For each of the minerals evaluated, the descriptive statistics including the extreme genotype mean values and the means together with their standard errors obtained based on average data are summarized in [Table 2] .In general, treatment showed wide range of variability for most of the characters and all the traits exhibited broad spectrum of ranges between the maximum and minimum treatments mean values. For instance, Ca ranged from 985.33 to 4193.33 with a mean of 2228.17 and treatment T7 showed maximum mean value for Ca minerals followed by T3 (4061.67), T8 (2157), T6 (1837.33) and T5 (1707.33) mean values.Similarly, Mg ranged from 634.67 to 1793.67 with mean value of 1044.042 and CV of 0.23%.Highest mean value for minerals was expressed in T7 (1793.67) followed by T3 (1451.67), T5 (1009.67) and T6 (925.33%). Sodium (Na) was highest in T7 (491.33) followed by T3 (246.73), T6 (233.77) and T8 (205) with range varied from 91.13 to 491.33 and general mean 199.32. Similar finding [13,14].

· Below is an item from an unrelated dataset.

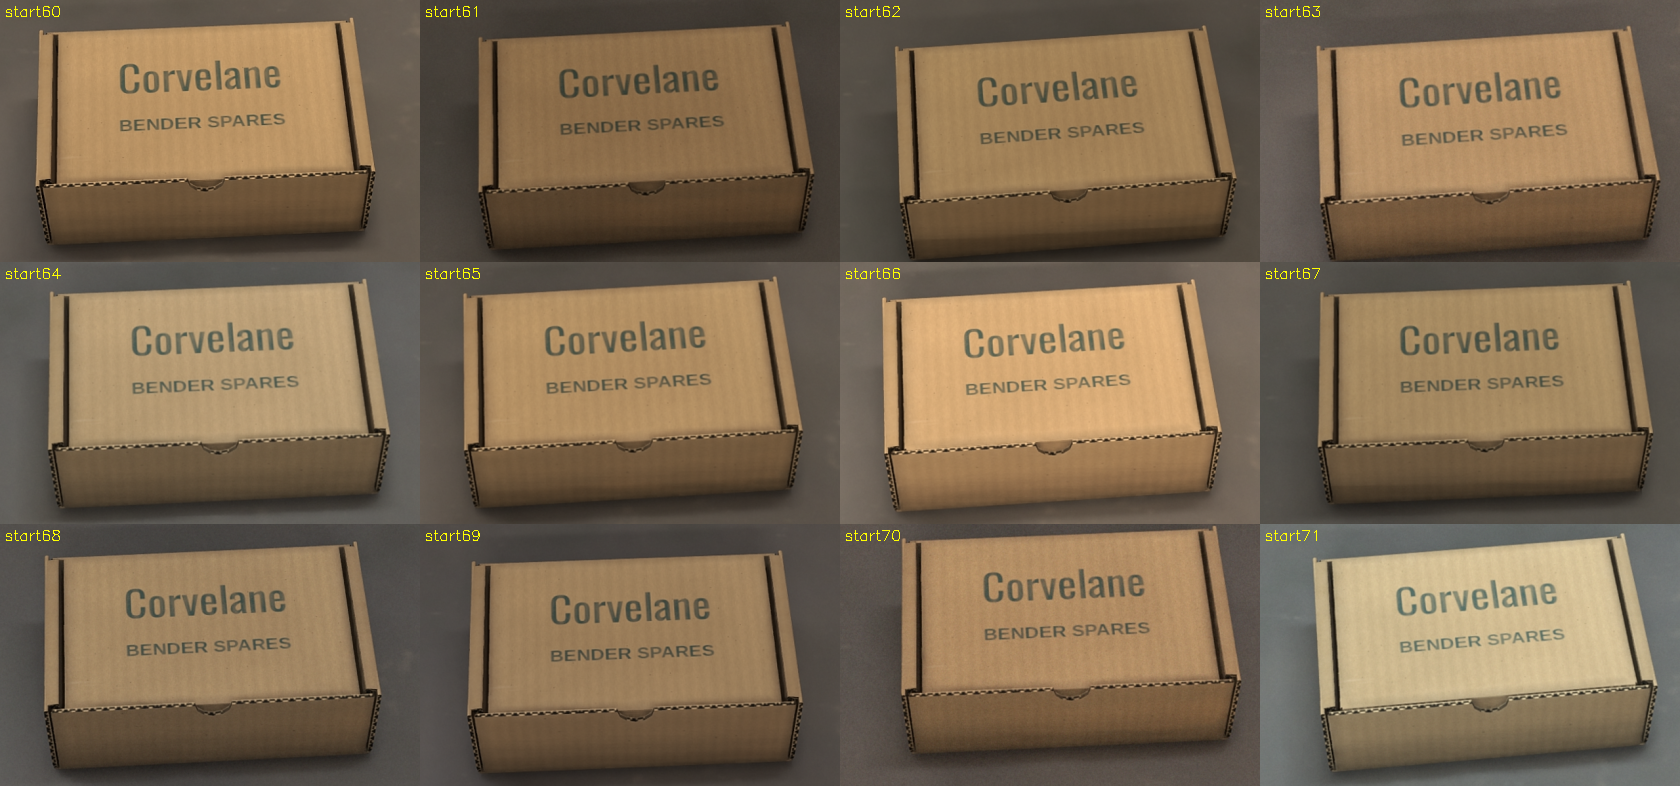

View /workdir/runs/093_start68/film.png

Potassium (K) ranged from 7581.67 to 16905.33 with mean of 13157.46. T1 (16905.33) exhibited maximum mean value followed by T6 (16043.67), T5 (15882) and T2 (15382.67). Maximum mean value for Iron (Fe) T8 (73.83) followed by T1 (64.53), T3 (45.17) and T2 (43.73). The value varied from 26.90 to 73.83 with mean value of 46.03.Mn ranged from 3.80 to 21.63 and mean value of 7.70. Treatment T3 (21.63) was expressed highest mean value followed by T2 (7.8) and T4 (6.7).

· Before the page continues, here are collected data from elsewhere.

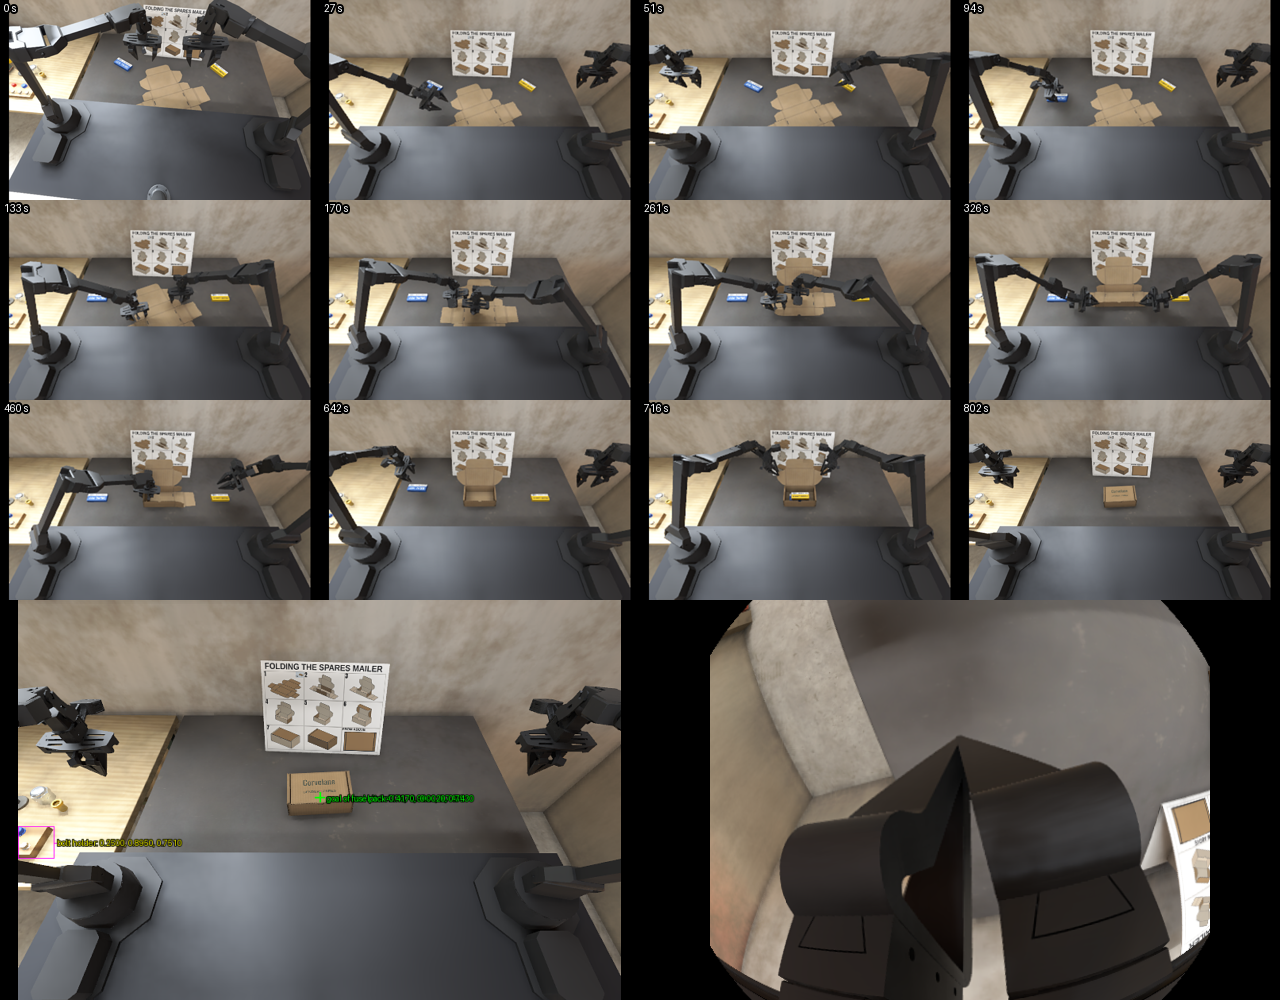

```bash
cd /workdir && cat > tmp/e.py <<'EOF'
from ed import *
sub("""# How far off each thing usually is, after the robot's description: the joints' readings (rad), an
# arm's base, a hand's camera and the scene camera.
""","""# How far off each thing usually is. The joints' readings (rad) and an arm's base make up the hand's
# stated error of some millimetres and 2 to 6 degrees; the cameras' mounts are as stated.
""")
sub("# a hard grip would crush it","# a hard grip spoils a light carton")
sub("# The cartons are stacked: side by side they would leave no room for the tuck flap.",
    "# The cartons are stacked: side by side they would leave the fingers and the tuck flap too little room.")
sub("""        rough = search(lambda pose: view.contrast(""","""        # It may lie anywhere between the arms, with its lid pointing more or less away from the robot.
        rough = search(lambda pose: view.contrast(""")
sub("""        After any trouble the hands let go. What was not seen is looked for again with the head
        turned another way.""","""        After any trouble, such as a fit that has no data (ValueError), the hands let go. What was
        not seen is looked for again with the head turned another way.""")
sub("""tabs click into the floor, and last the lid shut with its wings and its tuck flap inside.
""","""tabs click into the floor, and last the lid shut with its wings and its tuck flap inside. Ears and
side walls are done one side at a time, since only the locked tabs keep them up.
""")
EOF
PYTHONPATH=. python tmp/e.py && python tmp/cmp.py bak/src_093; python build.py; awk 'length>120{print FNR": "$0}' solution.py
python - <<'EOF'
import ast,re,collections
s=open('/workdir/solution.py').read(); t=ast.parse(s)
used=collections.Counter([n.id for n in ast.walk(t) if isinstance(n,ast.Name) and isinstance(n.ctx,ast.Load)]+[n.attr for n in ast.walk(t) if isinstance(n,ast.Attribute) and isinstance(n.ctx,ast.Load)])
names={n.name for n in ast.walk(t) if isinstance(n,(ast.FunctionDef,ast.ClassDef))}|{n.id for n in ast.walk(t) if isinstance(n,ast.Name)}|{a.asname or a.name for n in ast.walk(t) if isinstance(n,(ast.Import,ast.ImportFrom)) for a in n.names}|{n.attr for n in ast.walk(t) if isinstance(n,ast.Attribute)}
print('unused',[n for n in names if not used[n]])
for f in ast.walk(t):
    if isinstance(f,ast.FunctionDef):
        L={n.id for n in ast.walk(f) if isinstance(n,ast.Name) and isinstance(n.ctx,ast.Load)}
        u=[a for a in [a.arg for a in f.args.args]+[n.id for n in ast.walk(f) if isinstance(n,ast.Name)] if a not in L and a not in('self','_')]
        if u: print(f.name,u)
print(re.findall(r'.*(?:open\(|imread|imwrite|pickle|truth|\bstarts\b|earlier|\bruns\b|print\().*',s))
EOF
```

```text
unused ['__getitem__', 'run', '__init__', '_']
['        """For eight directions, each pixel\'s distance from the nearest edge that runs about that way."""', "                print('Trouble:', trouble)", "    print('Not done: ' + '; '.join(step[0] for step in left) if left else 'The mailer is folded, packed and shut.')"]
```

T1 showed maximum mean value of 18.57 followed by T2 (17.73), T6 (16.83) and T5 (16.50) with ranged varied from 12.57 to 18.57 for Cu. Similarly range of variation for Zn varied from 5.40 to 10.67 with mean value 7.77.T7 (10.67) showed maximum mean value for these minerals followed by T1 (9.44),T5 (8.60) and T3 (8.47).

Cd range varied from 229.33 to 3002.67 with mean value of 1022.38 and T7 (3002.67) was exhibited maximum mean value followed by T8 (1342.00), T5 (837) and T4 (797.33). Maximum mean value was expressed in T1 (5539.33), T6 (5104.33), T3 (4749.00) and T4 (4485) with ranged varied from 3561.33 to 5539.33 for Cr. Ni range varied from 754.00 to 1752.67 with mean value of 1338.92. T2 was exhibited maximum mean value (1752.66) followed by T1 (1732.33), T5 (1619.00) and T6 (1604.67).Similar finding reported by [9-14]

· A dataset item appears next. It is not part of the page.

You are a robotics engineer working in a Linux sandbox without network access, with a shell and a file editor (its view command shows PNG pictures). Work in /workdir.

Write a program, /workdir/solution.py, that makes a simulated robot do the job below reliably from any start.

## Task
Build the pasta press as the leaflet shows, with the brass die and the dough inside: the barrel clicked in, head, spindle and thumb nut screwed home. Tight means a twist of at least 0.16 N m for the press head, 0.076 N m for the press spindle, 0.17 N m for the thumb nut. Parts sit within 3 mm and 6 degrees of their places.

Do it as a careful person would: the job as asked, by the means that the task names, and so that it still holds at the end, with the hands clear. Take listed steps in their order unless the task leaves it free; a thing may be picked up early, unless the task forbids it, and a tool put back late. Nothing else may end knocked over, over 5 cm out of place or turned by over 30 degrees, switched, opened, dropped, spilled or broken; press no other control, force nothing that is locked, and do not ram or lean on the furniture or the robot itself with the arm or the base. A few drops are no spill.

For Se range varied from 1518.00 to 13352.00 with mean value of 8491.29 and T8 showed maximum mean value 13352.00 followed by T4 (12951.67), T5 (10426.67) and T1 (9345.00).

[Table 3] indicated that Calcium (Ca) exhibited highly significant and positive association with Mg (0.952**) and Na (0.837**). However, it was exhibited negative association with K (-0.825*). Sodium (Na) showed positive and significant association with Mg (0.868**). Cd also exhibited positive and significant association with sodium (0.797*) while sodium also showed negative and nonsignificant association with K (-0.585) followed by Fe (-0.385) and Cu (-0.266). Similar reported by [15,16], Gupta and Mitra (2002). Potassium (K) exhibited positive and significant correlation with Cu (0.710*) and exhibited non-significant and positive association with Cr (0.493), Ni (0.672) and Se (0.009). Cu showed positive and significant correlation with Cr (0.761*) and Ni (0.892**), while Zn showed non-significant and positive correlation with Cu (0.516). Similarly, Se showed positive and non-significant correlation with Fe (0.399) and by K (0.009).However, it was exhibited negative and non-significant correlation with Ca (-0.366) followed by Mg (-0.417), Cu (-0.545), Zn (-0.532) and Ni (-0.567). [17,18,6] reported similar results [19-28].

Wastewater irrigation can lead to accumulation of heavy metals in the soil and, consequently, in the vegetables, which when consumed in excessive quantities can pose health risks. The results found that T7 is good for most of minerals under the study. Treatment T7 was good for these traits namely Ca, Mg, and Na. Calcium (Ca) exhibited highly significant and positive association with Mg and Na. However, it was exhibited negative association with K. Sodium (Na) showed positive and significant association with Mg. Cadmium (Cd) also exhibited positive and significant association with sodium, while sodium also showed negative and non-significant association with K followed by Fe and Cu. Se showed positive and non-significant correlation with Fe and K. However, it was exhibited negative and non-significant correlation with Ca followed by Mg, Cu, Zn and Ni.